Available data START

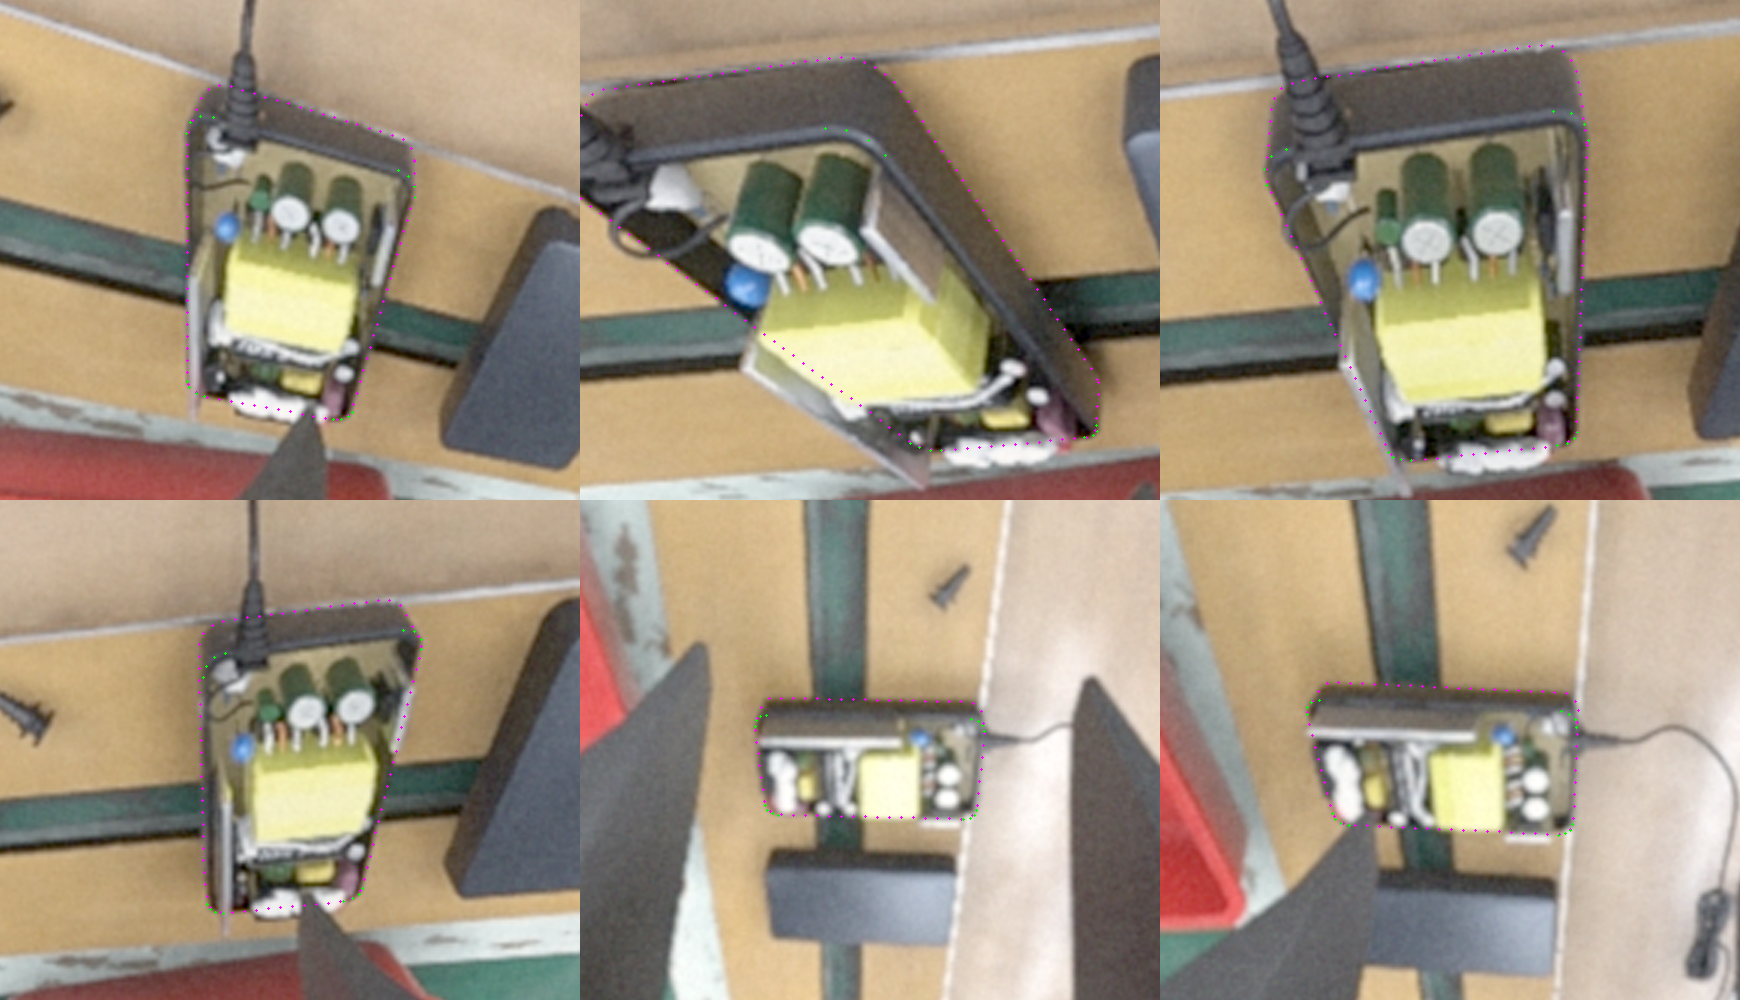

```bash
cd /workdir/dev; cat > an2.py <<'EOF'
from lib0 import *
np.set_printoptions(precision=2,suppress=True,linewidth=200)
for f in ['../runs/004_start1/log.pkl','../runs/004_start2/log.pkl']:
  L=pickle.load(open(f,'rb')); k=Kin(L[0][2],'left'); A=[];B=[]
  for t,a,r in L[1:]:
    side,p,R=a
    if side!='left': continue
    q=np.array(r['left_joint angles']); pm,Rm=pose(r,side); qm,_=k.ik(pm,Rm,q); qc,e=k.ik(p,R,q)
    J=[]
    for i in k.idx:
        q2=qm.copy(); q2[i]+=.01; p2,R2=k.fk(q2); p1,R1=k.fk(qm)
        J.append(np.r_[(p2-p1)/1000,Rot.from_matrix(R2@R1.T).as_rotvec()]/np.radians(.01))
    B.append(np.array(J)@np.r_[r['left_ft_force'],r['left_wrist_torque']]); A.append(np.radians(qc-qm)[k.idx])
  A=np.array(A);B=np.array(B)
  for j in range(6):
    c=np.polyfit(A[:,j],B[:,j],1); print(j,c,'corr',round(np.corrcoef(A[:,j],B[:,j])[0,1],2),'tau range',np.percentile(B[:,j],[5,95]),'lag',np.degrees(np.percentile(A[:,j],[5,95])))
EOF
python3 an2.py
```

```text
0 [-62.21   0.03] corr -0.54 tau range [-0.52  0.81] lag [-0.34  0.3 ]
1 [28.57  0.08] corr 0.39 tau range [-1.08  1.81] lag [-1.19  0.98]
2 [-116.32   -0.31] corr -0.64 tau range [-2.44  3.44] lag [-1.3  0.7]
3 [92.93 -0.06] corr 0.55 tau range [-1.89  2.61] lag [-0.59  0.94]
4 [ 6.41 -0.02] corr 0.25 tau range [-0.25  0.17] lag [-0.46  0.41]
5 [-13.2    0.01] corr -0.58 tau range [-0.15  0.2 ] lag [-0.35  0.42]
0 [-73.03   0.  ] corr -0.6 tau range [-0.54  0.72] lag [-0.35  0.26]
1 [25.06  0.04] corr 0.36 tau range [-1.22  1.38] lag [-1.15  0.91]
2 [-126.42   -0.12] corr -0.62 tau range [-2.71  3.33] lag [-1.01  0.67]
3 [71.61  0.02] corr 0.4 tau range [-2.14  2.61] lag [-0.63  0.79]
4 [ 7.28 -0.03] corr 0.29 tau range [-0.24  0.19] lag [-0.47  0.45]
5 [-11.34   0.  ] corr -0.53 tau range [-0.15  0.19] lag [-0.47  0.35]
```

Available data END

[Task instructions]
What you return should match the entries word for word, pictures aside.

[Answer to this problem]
```bash
cd /workdir/dev; cat > an2.py <<'EOF'
from lib0 import *
np.set_printoptions(precision=2,suppress=True,linewidth=200)
for f in ['../runs/004_start1/log.pkl','../runs/004_start2/log.pkl']:
  L=pickle.load(open(f,'rb')); k=Kin(L[0][2],'left'); A=[];B=[]
  for t,a,r in L[1:]:
    side,p,R=a
    if side!='left': continue
    q=np.array(r['left_joint angles']); pm,Rm=pose(r,side); qm,_=k.ik(pm,Rm,q); qc,e=k.ik(p,R,q)
    J=[]
    for i in k.idx:
        q2=qm.copy(); q2[i]+=.01; p2,R2=k.fk(q2); p1,R1=k.fk(qm)
        J.append(np.r_[(p2-p1)/1000,Rot.from_matrix(R2@R1.T).as_rotvec()]/np.radians(.01))
    B.append(np.array(J)@np.r_[r['left_ft_force'],r['left_wrist_torque']]); A.append(np.radians(qc-qm)[k.idx])
  A=np.array(A);B=np.array(B)
  for j in range(6):
    c=np.polyfit(A[:,j],B[:,j],1); print(j,c,'corr',round(np.corrcoef(A[:,j],B[:,j])[0,1],2),'tau range',np.percentile(B[:,j],[5,95]),'lag',np.degrees(np.percentile(A[:,j],[5,95])))
EOF
python3 an2.py
```

```text
0 [-62.21   0.03] corr -0.54 tau range [-0.52  0.81] lag [-0.34  0.3 ]
1 [28.57  0.08] corr 0.39 tau range [-1.08  1.81] lag [-1.19  0.98]
2 [-116.32   -0.31] corr -0.64 tau range [-2.44  3.44] lag [-1.3  0.7]
3 [92.93 -0.06] corr 0.55 tau range [-1.89  2.61] lag [-0.59  0.94]
4 [ 6.41 -0.02] corr 0.25 tau range [-0.25  0.17] lag [-0.46  0.41]
5 [-13.2    0.01] corr -0.58 tau range [-0.15  0.2 ] lag [-0.35  0.42]
0 [-73.03   0.  ] corr -0.6 tau range [-0.54  0.72] lag [-0.35  0.26]
1 [25.06  0.04] corr 0.36 tau range [-1.22  1.38] lag [-1.15  0.91]
2 [-126.42   -0.12] corr -0.62 tau range [-2.71  3.33] lag [-1.01  0.67]
3 [71.61  0.02] corr 0.4 tau range [-2.14  2.61] lag [-0.63  0.79]
4 [ 7.28 -0.03] corr 0.29 tau range [-0.24  0.19] lag [-0.47  0.45]
5 [-11.34   0.  ] corr -0.53 tau range [-0.15  0.19] lag [-0.47  0.35]
```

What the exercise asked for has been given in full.